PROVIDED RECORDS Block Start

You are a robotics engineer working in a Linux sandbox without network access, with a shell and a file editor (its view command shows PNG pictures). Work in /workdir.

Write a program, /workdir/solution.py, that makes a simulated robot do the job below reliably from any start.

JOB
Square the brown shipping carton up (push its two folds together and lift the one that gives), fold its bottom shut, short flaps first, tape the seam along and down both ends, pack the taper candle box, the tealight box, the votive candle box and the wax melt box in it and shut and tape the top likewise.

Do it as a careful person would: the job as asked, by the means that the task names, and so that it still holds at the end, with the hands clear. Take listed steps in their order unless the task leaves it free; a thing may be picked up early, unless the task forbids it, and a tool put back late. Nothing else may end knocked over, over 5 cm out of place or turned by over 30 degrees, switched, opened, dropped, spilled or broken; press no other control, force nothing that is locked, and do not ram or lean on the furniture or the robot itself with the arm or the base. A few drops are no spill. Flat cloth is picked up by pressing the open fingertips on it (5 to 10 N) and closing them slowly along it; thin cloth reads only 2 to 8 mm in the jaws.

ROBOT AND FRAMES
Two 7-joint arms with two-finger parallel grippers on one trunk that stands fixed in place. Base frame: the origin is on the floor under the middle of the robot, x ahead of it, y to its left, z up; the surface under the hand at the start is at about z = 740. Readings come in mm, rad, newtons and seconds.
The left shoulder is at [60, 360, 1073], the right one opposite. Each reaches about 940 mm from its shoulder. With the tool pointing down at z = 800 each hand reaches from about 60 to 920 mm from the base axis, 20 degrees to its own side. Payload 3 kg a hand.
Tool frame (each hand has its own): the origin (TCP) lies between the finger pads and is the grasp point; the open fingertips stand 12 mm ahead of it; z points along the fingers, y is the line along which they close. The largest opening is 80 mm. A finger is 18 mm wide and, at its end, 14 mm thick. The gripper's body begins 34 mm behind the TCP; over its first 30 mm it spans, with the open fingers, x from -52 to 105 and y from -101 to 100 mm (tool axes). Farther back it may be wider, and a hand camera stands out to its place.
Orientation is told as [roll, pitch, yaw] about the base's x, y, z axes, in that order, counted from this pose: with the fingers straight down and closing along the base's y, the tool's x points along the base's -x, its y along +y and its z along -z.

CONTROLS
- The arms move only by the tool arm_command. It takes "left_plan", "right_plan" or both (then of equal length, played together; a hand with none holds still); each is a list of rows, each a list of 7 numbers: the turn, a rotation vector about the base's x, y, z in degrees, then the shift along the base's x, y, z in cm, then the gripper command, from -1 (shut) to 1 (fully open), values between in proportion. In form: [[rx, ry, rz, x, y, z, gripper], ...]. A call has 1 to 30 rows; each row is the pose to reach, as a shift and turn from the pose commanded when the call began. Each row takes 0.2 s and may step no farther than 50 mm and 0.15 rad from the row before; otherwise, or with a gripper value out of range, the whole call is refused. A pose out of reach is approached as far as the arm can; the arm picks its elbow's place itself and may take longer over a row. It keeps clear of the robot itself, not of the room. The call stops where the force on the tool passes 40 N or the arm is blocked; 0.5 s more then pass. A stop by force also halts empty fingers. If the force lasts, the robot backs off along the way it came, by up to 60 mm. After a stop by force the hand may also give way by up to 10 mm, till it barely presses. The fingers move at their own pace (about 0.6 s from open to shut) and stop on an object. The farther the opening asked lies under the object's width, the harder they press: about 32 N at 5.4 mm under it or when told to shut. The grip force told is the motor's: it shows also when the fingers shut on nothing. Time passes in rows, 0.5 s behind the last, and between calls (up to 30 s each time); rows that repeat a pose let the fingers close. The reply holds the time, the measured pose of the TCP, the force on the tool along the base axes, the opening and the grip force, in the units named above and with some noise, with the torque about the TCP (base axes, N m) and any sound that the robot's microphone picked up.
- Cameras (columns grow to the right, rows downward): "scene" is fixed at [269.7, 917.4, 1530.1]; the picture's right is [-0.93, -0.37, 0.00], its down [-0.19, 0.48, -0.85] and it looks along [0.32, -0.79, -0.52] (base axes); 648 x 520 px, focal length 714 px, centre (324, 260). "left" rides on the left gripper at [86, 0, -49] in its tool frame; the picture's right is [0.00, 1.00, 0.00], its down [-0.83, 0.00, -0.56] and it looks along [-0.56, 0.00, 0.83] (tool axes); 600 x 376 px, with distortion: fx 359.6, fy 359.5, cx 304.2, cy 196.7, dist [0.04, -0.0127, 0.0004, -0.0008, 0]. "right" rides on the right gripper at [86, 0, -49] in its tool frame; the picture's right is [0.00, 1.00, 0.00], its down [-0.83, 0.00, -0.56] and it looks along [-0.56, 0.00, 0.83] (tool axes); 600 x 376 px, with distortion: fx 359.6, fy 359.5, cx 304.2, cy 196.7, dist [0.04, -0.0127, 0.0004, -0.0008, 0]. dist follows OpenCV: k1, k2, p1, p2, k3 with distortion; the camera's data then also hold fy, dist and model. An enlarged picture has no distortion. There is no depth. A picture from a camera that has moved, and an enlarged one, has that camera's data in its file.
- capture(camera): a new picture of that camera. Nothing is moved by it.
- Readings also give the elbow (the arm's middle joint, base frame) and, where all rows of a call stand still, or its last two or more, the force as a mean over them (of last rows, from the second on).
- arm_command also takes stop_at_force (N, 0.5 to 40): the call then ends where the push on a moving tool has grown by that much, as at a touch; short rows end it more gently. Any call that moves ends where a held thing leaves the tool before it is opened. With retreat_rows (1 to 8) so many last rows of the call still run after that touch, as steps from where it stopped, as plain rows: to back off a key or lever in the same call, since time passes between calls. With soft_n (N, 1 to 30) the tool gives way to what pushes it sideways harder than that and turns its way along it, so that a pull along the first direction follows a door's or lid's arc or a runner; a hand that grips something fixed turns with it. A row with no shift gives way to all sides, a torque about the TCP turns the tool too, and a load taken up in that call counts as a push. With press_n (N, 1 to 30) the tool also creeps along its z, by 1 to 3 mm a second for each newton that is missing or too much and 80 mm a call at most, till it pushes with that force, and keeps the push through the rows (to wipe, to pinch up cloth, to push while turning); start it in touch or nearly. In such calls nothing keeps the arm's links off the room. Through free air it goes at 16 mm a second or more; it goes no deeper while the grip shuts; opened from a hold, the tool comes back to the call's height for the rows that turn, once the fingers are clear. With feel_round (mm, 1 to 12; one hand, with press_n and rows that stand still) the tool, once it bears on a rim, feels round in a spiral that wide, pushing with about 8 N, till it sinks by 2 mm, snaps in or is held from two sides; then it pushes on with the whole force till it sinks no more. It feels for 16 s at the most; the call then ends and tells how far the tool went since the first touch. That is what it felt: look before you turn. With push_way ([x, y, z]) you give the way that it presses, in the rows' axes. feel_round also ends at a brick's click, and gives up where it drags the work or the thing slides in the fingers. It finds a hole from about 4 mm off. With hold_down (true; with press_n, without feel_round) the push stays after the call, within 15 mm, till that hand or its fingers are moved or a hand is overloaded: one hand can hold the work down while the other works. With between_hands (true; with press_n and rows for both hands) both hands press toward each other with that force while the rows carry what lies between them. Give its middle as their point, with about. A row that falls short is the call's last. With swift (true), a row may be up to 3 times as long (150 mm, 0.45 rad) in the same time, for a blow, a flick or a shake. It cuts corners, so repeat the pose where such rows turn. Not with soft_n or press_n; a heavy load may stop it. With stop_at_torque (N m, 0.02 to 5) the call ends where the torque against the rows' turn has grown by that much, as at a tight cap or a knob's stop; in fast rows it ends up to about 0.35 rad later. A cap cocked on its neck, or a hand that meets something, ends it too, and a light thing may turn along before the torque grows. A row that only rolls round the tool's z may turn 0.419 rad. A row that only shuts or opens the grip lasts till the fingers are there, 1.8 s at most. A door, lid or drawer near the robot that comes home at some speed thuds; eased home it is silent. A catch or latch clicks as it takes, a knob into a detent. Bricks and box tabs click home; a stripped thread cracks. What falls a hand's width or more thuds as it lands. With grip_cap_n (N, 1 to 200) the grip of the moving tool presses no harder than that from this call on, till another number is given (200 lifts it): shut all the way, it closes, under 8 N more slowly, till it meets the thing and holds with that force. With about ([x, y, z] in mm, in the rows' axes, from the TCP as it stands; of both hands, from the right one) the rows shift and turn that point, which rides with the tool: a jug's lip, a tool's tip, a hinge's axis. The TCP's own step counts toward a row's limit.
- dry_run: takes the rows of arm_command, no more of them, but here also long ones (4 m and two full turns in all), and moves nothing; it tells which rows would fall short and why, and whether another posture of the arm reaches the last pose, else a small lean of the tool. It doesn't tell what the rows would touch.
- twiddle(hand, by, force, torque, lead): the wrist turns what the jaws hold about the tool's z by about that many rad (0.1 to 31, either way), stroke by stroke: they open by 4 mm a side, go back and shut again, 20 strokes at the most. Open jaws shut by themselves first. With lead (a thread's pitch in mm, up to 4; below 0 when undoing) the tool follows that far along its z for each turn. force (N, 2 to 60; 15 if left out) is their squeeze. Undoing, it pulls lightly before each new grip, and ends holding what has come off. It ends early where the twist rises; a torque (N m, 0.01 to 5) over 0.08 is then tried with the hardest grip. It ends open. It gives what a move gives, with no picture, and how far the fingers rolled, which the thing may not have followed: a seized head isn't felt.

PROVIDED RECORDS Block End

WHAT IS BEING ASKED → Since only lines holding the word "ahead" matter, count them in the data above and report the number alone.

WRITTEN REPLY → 2